Identify research data

Research data are defined by the OECD as « factual records (numerical scores, textual records, images and sounds) used as primary sources for scientific research, and that are commonly accepted in the scientific community as necessary to validate research findings » (p.18, 2007).

Research data can be produced in many formats and using a wide range of methodologies. Finally, it is important to note that almost all disciplines and research fields produce research data: mathematics, anthropology, computer science, the humanities, law, etc.

Examples of research data :

  • Documents (text, word), spreadsheets, slides
  • Photographs, films
  • Surveys, transcripts, codebooks
  • Samples, genomic sequences
  • Laboratory notebooks, field notebooks
  • Audio or video recordings
  • Computer code, algorithms, models, scripts
  • Methodologies and workflows
  • Bibliographies

Given this variety, it is sometimes difficult to accurately identify one's research data. However, the pyramid below proposed by Andorfer (2015) facilitates the understanding of the role of research data in a scientific research process, especially in the social sciences and humanities:



Here are different typologies that can be used as guides to identify the research data of a project.

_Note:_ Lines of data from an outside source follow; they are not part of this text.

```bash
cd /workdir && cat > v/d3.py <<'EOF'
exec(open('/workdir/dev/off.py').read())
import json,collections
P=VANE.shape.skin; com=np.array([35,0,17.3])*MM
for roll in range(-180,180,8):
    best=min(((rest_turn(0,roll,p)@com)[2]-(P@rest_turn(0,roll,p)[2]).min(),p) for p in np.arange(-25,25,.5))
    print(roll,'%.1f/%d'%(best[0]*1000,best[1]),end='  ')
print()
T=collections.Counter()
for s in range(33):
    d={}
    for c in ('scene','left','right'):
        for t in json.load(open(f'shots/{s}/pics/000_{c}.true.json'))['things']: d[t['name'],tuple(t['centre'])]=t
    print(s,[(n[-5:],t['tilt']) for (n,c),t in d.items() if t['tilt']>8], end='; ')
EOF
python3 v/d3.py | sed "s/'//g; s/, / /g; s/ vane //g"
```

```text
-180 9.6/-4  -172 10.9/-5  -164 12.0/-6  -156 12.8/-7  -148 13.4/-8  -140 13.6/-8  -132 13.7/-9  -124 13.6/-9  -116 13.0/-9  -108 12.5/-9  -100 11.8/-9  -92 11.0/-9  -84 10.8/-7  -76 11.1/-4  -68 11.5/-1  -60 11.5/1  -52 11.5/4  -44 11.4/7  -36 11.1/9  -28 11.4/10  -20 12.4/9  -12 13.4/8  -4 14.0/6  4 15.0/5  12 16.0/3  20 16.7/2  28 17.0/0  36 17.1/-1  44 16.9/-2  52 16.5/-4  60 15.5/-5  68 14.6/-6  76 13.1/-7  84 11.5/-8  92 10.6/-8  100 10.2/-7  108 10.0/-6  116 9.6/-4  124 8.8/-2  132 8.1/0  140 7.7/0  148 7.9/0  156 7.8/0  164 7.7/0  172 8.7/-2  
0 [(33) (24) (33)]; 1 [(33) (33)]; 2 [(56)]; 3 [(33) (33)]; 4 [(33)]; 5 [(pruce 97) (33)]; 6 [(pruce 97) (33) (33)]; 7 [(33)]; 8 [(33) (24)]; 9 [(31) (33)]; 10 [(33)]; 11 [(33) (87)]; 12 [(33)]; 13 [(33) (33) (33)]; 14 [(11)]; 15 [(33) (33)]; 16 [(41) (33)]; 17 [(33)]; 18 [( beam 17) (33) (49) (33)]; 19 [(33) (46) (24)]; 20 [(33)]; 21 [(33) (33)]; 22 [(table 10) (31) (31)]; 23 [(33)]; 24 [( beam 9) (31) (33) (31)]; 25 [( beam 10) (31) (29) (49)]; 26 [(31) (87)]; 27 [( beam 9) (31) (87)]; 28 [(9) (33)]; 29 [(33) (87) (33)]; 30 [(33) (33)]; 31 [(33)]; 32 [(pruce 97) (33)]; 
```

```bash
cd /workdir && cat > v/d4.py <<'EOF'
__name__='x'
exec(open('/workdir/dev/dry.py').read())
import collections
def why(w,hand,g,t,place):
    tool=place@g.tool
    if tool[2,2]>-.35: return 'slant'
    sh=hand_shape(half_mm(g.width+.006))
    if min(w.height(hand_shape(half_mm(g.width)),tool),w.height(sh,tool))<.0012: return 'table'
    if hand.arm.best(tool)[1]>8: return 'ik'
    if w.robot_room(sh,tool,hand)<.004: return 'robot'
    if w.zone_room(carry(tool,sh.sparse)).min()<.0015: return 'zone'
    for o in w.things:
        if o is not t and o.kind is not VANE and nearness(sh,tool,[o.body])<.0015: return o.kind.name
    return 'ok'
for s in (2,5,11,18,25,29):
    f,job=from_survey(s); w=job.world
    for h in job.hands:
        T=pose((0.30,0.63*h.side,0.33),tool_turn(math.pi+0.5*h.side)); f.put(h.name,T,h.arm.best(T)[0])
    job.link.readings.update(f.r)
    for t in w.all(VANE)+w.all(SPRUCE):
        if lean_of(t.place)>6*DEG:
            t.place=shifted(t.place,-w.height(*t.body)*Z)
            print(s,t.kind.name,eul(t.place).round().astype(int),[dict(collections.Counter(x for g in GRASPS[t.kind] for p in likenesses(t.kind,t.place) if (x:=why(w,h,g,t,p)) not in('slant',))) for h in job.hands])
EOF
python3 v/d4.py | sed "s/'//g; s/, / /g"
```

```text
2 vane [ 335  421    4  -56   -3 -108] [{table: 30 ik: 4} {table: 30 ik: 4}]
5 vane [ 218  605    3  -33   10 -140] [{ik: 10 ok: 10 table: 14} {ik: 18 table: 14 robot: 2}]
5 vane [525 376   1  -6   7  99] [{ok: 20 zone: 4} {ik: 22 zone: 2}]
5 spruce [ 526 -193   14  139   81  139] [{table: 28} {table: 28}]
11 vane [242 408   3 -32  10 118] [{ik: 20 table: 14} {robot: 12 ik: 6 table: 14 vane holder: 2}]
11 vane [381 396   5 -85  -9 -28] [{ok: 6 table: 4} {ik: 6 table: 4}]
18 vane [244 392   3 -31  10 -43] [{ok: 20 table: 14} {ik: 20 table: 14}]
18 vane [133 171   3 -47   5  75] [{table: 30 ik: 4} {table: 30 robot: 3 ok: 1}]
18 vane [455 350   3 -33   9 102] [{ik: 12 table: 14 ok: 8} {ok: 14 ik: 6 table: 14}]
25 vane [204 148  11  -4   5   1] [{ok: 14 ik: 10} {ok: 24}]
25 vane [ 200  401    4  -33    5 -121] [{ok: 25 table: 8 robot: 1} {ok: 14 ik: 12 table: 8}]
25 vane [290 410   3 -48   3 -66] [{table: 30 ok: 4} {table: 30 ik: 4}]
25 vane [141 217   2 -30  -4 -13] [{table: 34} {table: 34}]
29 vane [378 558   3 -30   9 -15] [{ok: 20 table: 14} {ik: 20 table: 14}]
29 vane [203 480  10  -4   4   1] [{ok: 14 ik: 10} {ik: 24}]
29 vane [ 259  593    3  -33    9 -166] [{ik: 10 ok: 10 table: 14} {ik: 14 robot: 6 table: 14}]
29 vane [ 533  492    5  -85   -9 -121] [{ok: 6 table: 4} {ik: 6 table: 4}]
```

By format : digital versus physical

Data can take a physical, analog, or material form:

  • Physical data: manuscripts, field notebooks, etc.
  • Natively analog data: data generated by laboratory instruments, online questionnaires, images, etc.
  • Non-native analogue data: digitized documents, photographs of artworks, etc. Given the ubiquity of technology and the digital in the sphere of work and research, our thoughts turn quite automatically to the digital format when we talk about data.
By method of production

The University of Bristol identifies five categories of research data, based on their method of production and reproducibility:

  • Observational:

Observational data are captured in real time in a specific context. They are generally unique and therefore irreplaceable.

Examples: neuroiamaging, survey data, field recordings, sample data

  • Experimental:

These data are produced with laboratory instruments or standardized methods. They are potentially reproducible but it requires a significant investment of time and money.

Examples: gene sequences, chromatograms,

  • Simulation/models :

Data produced by experimental models, which are often more important than the data themselves.

Examples: climate models, economic models

  • Derived/compiled:

These data are the product of processing or combining raw data.

Examples : data mining, compiled databases

Concrete example: UNSCdeb8 Database

  • References :

These data take the form of corpora, generally published and edited, of reference content in a field.

Examples: gene databases, archival collections, old image databases

The Pôle de l'Information Scientifique et Technique of the École des Ponts ParisTech also includes in this typology computer code, which it considers a category in its own right.